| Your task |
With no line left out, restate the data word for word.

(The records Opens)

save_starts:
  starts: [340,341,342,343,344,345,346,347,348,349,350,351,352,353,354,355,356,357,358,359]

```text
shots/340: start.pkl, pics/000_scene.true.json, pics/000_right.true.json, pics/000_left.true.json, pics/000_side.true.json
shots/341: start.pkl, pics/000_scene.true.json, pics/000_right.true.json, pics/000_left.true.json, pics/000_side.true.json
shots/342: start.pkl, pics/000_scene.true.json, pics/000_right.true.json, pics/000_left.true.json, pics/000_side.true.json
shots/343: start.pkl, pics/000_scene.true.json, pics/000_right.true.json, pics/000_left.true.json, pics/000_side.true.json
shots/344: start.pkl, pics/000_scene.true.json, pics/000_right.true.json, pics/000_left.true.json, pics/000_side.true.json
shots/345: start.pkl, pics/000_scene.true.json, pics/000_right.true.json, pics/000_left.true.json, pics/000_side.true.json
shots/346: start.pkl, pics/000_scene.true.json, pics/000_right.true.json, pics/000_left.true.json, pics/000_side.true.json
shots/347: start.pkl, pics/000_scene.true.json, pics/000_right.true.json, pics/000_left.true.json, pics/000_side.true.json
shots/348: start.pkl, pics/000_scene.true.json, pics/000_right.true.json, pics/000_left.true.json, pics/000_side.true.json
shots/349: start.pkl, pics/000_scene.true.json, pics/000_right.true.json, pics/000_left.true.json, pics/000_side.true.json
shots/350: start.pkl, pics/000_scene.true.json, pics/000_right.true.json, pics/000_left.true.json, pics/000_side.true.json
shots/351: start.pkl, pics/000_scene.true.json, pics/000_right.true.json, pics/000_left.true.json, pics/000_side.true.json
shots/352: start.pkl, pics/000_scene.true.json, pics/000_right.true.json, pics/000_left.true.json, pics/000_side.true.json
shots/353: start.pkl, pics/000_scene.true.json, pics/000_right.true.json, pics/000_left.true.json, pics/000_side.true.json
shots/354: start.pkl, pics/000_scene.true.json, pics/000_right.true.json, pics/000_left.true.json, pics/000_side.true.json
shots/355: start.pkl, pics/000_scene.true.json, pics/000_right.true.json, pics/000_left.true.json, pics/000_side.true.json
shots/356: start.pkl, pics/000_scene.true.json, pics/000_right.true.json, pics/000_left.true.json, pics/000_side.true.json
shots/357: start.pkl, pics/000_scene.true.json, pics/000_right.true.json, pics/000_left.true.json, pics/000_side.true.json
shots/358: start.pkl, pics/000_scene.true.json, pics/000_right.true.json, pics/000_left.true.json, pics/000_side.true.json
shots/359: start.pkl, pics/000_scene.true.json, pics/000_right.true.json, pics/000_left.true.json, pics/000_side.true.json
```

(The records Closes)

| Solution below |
save_starts:
  starts: [340,341,342,343,344,345,346,347,348,349,350,351,352,353,354,355,356,357,358,359]

```text
shots/340: start.pkl, pics/000_scene.true.json, pics/000_right.true.json, pics/000_left.true.json, pics/000_side.true.json
shots/341: start.pkl, pics/000_scene.true.json, pics/000_right.true.json, pics/000_left.true.json, pics/000_side.true.json
shots/342: start.pkl, pics/000_scene.true.json, pics/000_right.true.json, pics/000_left.true.json, pics/000_side.true.json
shots/343: start.pkl, pics/000_scene.true.json, pics/000_right.true.json, pics/000_left.true.json, pics/000_side.true.json
shots/344: start.pkl, pics/000_scene.true.json, pics/000_right.true.json, pics/000_left.true.json, pics/000_side.true.json
shots/345: start.pkl, pics/000_scene.true.json, pics/000_right.true.json, pics/000_left.true.json, pics/000_side.true.json
shots/346: start.pkl, pics/000_scene.true.json, pics/000_right.true.json, pics/000_left.true.json, pics/000_side.true.json
shots/347: start.pkl, pics/000_scene.true.json, pics/000_right.true.json, pics/000_left.true.json, pics/000_side.true.json
shots/348: start.pkl, pics/000_scene.true.json, pics/000_right.true.json, pics/000_left.true.json, pics/000_side.true.json
shots/349: start.pkl, pics/000_scene.true.json, pics/000_right.true.json, pics/000_left.true.json, pics/000_side.true.json
shots/350: start.pkl, pics/000_scene.true.json, pics/000_right.true.json, pics/000_left.true.json, pics/000_side.true.json
shots/351: start.pkl, pics/000_scene.true.json, pics/000_right.true.json, pics/000_left.true.json, pics/000_side.true.json
shots/352: start.pkl, pics/000_scene.true.json, pics/000_right.true.json, pics/000_left.true.json, pics/000_side.true.json
shots/353: start.pkl, pics/000_scene.true.json, pics/000_right.true.json, pics/000_left.true.json, pics/000_side.true.json
shots/354: start.pkl, pics/000_scene.true.json, pics/000_right.true.json, pics/000_left.true.json, pics/000_side.true.json
shots/355: start.pkl, pics/000_scene.true.json, pics/000_right.true.json, pics/000_left.true.json, pics/000_side.true.json
shots/356: start.pkl, pics/000_scene.true.json, pics/000_right.true.json, pics/000_left.true.json, pics/000_side.true.json
shots/357: start.pkl, pics/000_scene.true.json, pics/000_right.true.json, pics/000_left.true.json, pics/000_side.true.json
shots/358: start.pkl, pics/000_scene.true.json, pics/000_right.true.json, pics/000_left.true.json, pics/000_side.true.json
shots/359: start.pkl, pics/000_scene.true.json, pics/000_right.true.json, pics/000_left.true.json, pics/000_side.true.json
```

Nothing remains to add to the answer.